Zudem bestehen deutliche Zweifel daran, ob steigende Straßenbenutzungsgebühren sozial verträglich sein können. "Aus einer sozialpolitischen Motivation wird gegen Straßenpreise eingewandt, dass dadurch vor allem Haushalte mit niedrigem Einkommen von der Nutzung ausgeschlossen werden. Richtig an diesem Argument ist, dass Preise dazu führen, dass die Einkommenshöhe [...] über die Nutzung von knappen Kapazitäten mitentscheidet. Allerdings bedeutet die Einführung von Preisen nicht, dass Haushalte von der Nutzung ausgeschlossen werden. Es bestehen erhebliche Flexibilitäten im System. So können durch eine Erhöhung der Besetzung von Pkw die Belastungen auf mehrere Personen verteilt werden" (Zukunft Stadt 2000, 1993, S. 189).

Es bestehe die Möglichkeit, auf "Zeiten niedriger Belastung und damit niedriger Preise auszuweichen. Schließlich wird ein System von Straßenpreisen nur dann akzeptabel sein, wenn es leistungsfähige Öffentliche Personennahverkehrssysteme zu günstigen Preisen gibt" (S. 189). Diese Aussage kann man auch unter anderem Vorzeichen interpretieren: Die zitierten "Flexibilitäten im System" bestehen darin, dass einkommensschwache Personen und Familien von der Nutzung des Kfz ausgegrenzt werden. Wer sich die Straßengebühren nicht leisten kann, der soll auf den Öffentlichen Verkehr abgedrängt werden. Wenn "leistungsfähige Öffentliche Nahverkehrssysteme" aber vor allem dazu dienen sollen, diejenigen Personen zu befördern, die den Makel aufweisen, nicht genügend Finanzen zu haben, dann erleidet der ÖPNV einen neuen Image-Einbruch: Nicht mehr die ökologisch verantwortungsvollen Bürger scheinen den ÖPNV zu benutzen, sondern das Image wird verstärkt, dass der ÖPNV ein Transportmittel der "Looser" sei: Der Verlierer, der Absteiger, der Armen, der Uninteressanten und Kraftlosen, der Macht- und Einflusslosen.
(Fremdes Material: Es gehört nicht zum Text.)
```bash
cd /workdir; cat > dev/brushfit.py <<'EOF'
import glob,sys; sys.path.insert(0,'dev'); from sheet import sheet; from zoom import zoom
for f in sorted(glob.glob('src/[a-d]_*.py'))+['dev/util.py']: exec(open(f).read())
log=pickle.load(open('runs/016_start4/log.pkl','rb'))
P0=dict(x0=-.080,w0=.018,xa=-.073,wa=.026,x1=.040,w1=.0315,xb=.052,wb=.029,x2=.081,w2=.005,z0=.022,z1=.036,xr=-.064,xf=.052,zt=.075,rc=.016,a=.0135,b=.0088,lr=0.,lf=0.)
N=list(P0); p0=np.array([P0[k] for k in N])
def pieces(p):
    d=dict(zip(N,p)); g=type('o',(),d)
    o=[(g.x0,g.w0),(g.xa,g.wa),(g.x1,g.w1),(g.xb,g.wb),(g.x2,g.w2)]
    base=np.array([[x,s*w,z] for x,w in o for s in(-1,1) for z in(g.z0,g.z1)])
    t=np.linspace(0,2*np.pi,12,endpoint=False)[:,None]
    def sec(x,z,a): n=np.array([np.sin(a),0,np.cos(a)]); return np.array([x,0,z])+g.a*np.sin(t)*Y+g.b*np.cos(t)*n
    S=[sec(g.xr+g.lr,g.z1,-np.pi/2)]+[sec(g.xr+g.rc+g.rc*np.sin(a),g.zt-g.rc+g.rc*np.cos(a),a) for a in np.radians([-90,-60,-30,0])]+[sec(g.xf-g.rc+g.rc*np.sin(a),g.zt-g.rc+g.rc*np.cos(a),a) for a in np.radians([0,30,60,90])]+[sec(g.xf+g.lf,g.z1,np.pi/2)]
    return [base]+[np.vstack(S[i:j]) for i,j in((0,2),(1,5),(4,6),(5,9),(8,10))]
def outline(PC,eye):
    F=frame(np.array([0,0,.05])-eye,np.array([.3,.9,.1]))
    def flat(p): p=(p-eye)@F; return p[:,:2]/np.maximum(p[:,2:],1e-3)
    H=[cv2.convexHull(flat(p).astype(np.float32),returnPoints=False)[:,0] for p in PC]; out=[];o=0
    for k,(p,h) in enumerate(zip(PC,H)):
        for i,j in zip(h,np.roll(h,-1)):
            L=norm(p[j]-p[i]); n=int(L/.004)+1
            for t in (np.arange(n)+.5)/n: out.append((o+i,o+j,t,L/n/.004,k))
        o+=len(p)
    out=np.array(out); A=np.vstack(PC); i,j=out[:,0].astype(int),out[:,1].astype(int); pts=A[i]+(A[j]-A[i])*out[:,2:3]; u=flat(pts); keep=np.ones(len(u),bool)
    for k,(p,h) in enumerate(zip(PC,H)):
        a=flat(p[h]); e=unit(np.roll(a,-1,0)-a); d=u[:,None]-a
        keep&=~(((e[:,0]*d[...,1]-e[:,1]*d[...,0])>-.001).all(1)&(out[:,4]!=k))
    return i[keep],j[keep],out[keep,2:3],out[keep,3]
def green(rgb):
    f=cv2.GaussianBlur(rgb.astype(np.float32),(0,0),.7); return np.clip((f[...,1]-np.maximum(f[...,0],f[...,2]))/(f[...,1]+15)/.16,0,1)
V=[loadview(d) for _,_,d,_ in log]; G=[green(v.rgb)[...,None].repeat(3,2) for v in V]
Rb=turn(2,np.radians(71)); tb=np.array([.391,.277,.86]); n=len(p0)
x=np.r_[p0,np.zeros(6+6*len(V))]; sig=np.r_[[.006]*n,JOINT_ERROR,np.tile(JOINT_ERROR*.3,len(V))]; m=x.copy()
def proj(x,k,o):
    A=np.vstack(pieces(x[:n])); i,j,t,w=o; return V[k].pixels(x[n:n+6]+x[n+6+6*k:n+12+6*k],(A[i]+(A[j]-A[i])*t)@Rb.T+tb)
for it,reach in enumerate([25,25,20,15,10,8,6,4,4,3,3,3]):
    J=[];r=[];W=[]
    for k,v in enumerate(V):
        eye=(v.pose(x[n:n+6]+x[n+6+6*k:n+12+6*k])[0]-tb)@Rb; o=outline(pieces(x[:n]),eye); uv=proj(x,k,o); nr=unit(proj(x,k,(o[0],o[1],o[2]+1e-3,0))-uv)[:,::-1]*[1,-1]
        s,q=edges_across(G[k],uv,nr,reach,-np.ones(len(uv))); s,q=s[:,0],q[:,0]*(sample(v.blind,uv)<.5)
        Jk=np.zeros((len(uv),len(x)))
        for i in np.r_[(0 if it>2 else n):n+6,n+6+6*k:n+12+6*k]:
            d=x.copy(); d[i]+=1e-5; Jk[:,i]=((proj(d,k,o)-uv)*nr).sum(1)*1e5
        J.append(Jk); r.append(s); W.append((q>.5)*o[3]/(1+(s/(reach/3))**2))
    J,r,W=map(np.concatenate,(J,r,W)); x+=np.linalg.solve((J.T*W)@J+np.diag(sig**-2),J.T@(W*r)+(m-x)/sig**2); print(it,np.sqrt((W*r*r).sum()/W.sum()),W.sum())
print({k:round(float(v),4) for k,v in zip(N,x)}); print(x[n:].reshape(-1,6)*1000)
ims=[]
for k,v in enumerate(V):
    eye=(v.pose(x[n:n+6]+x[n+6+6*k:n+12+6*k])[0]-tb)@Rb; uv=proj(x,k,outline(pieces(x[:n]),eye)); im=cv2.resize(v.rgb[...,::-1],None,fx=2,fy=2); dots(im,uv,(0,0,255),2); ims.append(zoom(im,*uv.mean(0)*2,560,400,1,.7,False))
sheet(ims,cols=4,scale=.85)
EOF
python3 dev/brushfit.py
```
Rücksichtsvolles Verhalten (ÖV-Nutzung) im Sinne des Sustainable Development wird durch Road Pricing indirekt als schwach und ärmlich diskreditiert.

Gleichzeitig wird das Kfz erneut subjektiv unverzichtbarer: Es wird als Statussymbol für Erfolg weiter aufgewertet. Wer sich kein Auto mehr leisten kann, der muss dann ganz offensichtlich "arm dran" sein.

Aus Imagezwecken wird es daher für den Bürger immer wichtiger, ein Auto zu benutzen, selbst dann, wenn es unnötig und der ÖPNV billiger oder schneller wäre. Auch derjenige, der es sich eigentlich schon längst nicht mehr leisten kann, wird schließlich unter allen Umständen ein Kfz brauchen - nur um eben nicht noch weiter sozial abzusteigen.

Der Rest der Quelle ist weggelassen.